Antivivisection
, and image of traditional family doctor
”Antivivisection offered a way to resist the penetration of science into medicine. Reluctance to accept the new medicine did not derive from blind opposition to change. The image of the scientist . . . clashed fundamentally with the traditional role of the family doctor. Vivisection became the focus of the struggle to prevent the encroachment of science because in the vivisector’s laboratory scientific medicine came most radically into conflict with the older stereotype of the physician (Turner, 97-98) . . . In an age highly wrought up about pain, vivisection’s infliction of it became a moral evil of demonic dimensions. The admission of vivisection as a legitimate tool of science would dash faith in science as an instrument of moral progress and thereby undermine confidence in moral evolution itself (100) . . . Dangerous enough when confined to the laboratory, scientific materialism now threatened to infiltrate every home in the person of the trusted family doctor. The purity of medicine had to be preserved.
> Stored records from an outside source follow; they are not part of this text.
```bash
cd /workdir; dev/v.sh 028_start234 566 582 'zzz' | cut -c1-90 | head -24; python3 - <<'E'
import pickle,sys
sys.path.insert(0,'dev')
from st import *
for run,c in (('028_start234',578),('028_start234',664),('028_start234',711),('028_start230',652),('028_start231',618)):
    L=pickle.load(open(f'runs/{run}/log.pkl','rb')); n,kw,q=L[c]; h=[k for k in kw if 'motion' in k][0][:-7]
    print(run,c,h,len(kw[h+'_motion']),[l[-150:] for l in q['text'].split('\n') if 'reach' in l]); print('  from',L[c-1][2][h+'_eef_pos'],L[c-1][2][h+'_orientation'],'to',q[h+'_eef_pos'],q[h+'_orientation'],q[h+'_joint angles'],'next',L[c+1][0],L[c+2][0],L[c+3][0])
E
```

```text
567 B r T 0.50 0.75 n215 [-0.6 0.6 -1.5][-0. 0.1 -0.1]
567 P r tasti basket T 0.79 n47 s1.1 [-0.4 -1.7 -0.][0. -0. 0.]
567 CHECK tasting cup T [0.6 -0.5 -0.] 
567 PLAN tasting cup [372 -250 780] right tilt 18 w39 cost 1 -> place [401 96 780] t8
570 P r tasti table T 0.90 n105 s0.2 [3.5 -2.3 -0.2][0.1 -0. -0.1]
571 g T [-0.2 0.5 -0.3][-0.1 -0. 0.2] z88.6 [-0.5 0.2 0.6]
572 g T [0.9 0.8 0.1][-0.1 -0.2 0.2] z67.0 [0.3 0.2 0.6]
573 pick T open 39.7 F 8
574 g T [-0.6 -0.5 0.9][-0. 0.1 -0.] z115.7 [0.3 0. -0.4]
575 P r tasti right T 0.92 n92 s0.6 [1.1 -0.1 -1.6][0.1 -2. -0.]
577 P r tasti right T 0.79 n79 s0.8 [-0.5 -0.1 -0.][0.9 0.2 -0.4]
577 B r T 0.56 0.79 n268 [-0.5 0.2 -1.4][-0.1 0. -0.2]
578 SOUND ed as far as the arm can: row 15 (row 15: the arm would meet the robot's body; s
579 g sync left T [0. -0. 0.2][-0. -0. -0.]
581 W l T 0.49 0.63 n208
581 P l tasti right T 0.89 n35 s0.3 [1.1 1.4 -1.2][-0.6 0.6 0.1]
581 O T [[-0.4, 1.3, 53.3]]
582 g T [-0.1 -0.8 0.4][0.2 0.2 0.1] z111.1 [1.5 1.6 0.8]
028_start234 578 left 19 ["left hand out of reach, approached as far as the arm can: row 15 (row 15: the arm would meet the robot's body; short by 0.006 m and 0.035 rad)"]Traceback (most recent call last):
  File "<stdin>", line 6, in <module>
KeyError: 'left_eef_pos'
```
This need explains the allegiance of antivivisectionists to the preachments of sanitary medicine long after bacteriology had done to death its claims. The sanitary reform movement had always tended to preach physical cleanliness as an adjunct to moral sanitation. Morality and physical health went hand in hand . . . To fight against ‘impurity,’ ‘pollution,’ and ‘filth’ . . . did not mean merely to build sewers. It was this side of sanitary medicine that really captured the minds of antivivisectionists (103). . . . Medical scientists therefore tried to bolster their image by stressing their professional kinship with ordinary physicians. However unsavory the reputation of physiologists, the public looked upon family doctors as warriors against pain, comforters of the afflicted” (111).